- Gunton Location of Gunton in Manitoba
- Coordinates: 50°19′05″N 97°15′58″W﻿ / ﻿50.31806°N 97.26611°W
- Country: Canada
- Province: Manitoba
- Region: Winnipeg Capital Region
- Rural municipality: Rockwood

Population (2013)
- • Total: c.200
- Time zone: UTC-6 (CST)
- • Summer (DST): UTC-5 (CDT)
- Postal Code: R0C 1H0
- Area code: 204

= Gunton, Manitoba =

Gunton is an unincorporated community located 40 km north of Winnipeg, Manitoba, Canada in the Rural Municipality of Rockwood. It has no major industry, as most residents work in Winnipeg or nearby communities. It has a bull test station (the only one in the Interlake Region) and an abandoned quarry.

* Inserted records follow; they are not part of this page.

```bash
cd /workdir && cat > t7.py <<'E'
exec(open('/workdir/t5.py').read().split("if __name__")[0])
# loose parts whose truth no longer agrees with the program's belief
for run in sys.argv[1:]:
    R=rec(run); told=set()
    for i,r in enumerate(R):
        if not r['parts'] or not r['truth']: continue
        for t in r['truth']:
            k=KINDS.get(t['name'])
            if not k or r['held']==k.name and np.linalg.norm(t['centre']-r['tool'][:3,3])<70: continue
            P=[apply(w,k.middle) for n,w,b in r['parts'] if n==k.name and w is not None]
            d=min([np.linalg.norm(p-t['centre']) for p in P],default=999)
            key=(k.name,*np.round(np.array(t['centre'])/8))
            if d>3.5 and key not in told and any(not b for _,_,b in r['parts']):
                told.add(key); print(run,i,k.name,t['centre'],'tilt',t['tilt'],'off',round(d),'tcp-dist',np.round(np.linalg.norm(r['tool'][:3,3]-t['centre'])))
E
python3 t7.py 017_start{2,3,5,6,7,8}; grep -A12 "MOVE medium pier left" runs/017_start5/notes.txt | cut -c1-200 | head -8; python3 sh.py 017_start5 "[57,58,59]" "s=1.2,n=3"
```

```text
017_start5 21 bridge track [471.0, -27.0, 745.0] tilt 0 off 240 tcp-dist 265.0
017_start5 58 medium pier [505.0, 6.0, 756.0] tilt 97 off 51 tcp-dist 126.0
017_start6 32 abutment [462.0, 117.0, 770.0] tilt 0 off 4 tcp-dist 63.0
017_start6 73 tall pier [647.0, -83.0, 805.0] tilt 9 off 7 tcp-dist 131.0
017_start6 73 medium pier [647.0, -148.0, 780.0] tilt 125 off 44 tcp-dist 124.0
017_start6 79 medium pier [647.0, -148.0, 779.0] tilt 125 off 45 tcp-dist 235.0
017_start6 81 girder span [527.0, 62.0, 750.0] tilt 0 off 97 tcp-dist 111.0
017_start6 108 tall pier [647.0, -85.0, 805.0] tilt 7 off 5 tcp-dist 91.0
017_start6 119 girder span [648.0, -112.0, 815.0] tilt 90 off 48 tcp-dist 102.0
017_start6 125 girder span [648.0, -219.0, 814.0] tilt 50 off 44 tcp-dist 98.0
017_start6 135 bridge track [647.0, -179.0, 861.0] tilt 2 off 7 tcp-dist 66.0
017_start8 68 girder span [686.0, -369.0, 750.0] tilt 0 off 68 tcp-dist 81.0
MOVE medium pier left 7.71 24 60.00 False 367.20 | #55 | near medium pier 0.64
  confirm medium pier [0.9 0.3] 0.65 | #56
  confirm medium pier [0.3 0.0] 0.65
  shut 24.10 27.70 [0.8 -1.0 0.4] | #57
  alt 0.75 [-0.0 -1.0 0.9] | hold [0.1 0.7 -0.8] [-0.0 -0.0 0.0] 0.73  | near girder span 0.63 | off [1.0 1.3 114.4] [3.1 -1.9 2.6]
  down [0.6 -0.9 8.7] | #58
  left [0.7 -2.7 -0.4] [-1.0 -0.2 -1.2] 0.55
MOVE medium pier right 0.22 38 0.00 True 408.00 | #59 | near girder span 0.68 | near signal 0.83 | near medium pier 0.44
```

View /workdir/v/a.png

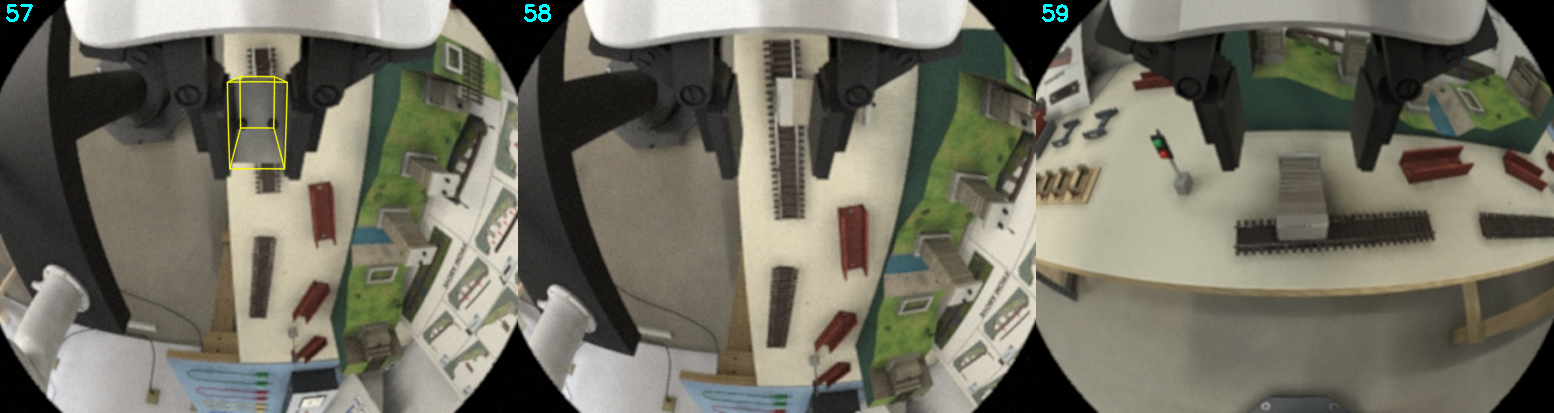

The community's origin can be traced to 1904, when Donald Gunn started a limestone quarry on the south side of the current community's location. At one time when the quarry was operating it employed hundreds of people and the town had a population of approximately 3,000.
In 1905, a post office with the name "Gunview" was opened, then name was changed to Gunton in 1906. The quarries closed during World War I, but the community remained as a farming community.

It was featured in the 1997 made-for-TV movie, Trucks.